Welcoming steel's new complexion

Metals have a number of famous properties, including good strength and ductility. Controlling these properties frequently requires modifying the number and type of structural defects in a metal alloy. Kuzmina et al. produced a new type of defect, called a linear complexion, in magnesium-rich steel (see the Perspective by Kaplan). These complexions are chemically and structurally distinct regions located inside a linear defect and are isolated from the bulk by a layer of dislocations. The discovery suggests a new path for targeting defects and improving alloy development.

Science, this issue p. 1080; see also p. 1059


For 5000 years, metals have been mankind’s most essential materials owing to their ductility and strength. Linear defects called dislocations carry atomic shear steps, enabling their formability. We report chemical and structural states confined at dislocations. In a body-centered cubic Fe–9 atomic percent Mn alloy, we found Mn segregation at dislocation cores during heating, followed by formation of face-centered cubic regions but no further growth. The regions are in equilibrium with the matrix and remain confined to the dislocation cores with coherent interfaces. The phenomenon resembles interface-stabilized structural states called complexions. A cubic meter of strained alloy contains up to a light year of dislocation length, suggesting that linear complexions could provide opportunities to nanostructure alloys via segregation and confined structural states.

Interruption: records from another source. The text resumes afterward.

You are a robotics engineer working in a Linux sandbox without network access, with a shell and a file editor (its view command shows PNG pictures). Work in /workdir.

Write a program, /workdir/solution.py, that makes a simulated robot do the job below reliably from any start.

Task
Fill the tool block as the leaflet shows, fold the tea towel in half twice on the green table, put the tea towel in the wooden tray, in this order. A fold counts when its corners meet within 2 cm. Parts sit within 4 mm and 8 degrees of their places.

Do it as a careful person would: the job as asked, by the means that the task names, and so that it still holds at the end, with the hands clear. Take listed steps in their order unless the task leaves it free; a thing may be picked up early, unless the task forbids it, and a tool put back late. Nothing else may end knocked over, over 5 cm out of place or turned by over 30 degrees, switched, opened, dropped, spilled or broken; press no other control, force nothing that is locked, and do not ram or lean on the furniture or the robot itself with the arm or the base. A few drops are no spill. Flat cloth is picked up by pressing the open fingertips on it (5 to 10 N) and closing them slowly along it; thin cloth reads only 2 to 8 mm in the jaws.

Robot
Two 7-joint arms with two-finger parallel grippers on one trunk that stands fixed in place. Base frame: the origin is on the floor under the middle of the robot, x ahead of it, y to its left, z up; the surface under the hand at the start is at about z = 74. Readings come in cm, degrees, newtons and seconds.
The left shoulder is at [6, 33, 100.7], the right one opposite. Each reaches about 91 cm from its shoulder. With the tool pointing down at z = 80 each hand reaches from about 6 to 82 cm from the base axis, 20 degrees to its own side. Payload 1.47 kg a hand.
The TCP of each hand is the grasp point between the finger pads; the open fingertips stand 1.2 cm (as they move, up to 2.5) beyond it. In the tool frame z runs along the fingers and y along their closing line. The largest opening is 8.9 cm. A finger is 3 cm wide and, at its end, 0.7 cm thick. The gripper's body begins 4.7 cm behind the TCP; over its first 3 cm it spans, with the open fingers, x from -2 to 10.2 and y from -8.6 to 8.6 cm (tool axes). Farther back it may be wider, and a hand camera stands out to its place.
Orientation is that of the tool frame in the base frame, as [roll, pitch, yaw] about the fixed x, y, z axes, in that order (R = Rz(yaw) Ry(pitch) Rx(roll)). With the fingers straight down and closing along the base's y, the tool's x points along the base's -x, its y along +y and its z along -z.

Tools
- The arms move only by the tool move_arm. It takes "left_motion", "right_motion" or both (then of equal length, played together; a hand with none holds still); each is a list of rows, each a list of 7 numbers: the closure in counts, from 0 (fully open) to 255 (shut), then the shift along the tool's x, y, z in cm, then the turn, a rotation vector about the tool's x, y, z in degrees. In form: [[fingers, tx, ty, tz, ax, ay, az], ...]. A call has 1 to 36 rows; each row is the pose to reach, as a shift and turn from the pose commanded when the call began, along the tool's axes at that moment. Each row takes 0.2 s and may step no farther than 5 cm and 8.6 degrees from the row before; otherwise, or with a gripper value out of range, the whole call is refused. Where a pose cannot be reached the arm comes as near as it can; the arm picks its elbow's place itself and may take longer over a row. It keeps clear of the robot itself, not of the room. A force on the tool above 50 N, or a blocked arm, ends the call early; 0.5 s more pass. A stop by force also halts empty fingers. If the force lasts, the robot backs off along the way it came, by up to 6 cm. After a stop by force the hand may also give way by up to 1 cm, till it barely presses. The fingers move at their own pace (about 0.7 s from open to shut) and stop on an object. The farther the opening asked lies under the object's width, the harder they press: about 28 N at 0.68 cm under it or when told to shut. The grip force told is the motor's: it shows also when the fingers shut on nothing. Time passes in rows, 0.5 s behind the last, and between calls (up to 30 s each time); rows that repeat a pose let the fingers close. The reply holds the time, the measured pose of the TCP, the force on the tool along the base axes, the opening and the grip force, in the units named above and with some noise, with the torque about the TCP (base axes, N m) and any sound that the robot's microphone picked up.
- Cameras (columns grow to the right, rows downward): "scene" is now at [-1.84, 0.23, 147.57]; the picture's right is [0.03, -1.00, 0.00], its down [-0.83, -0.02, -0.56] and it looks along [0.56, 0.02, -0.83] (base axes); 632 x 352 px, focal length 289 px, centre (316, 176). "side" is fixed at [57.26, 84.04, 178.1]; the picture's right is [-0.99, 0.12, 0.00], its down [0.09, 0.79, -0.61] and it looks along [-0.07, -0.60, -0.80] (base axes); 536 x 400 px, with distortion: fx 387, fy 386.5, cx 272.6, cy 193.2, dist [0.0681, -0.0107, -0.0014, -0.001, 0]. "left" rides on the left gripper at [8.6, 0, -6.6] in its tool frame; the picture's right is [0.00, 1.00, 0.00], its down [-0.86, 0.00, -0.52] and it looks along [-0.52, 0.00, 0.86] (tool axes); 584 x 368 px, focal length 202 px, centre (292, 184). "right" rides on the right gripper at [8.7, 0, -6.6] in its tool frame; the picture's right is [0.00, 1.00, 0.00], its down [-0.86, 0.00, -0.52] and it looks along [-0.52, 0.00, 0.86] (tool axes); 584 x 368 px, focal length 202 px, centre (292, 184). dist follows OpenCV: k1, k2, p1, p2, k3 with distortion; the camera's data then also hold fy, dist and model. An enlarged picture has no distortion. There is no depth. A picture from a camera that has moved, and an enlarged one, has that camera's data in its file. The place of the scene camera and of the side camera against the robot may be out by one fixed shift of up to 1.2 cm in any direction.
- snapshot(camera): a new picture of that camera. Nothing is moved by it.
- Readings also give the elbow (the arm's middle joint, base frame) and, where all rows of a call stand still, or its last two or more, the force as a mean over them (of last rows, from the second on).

Structural defects such as interfaces or dislocations in crystalline solid solutions are disturbed regions and attract solute segregation when diffusion is enabled (15). According to the Gibbs isotherm, the driving force is the reduction of the system’s energy. Extending this concept also to nonisostructural cases suggests that local structural transformations can occur if the chemical composition and stress at a defect reach a level sufficient for stabilizing a state different from that of the matrix (6, 7). The concept of interface complexions (817) extends the classical isotherm to interface-stabilized states that have a structure and composition different from that of the matrix and remain confined in the region where they form. We observed such a phenomenon also at linear defects—edge dislocations—in a binary Fe–9 atomic % Mn model alloy in which a stable face-centered cubic (fcc; austenitic) confined structure forms in an otherwise body-centered cubic (bcc; martensitic) crystal. This is a phenomenological one-dimensional (1D) analog of the previously observed complexions that were observed at planar defects (8).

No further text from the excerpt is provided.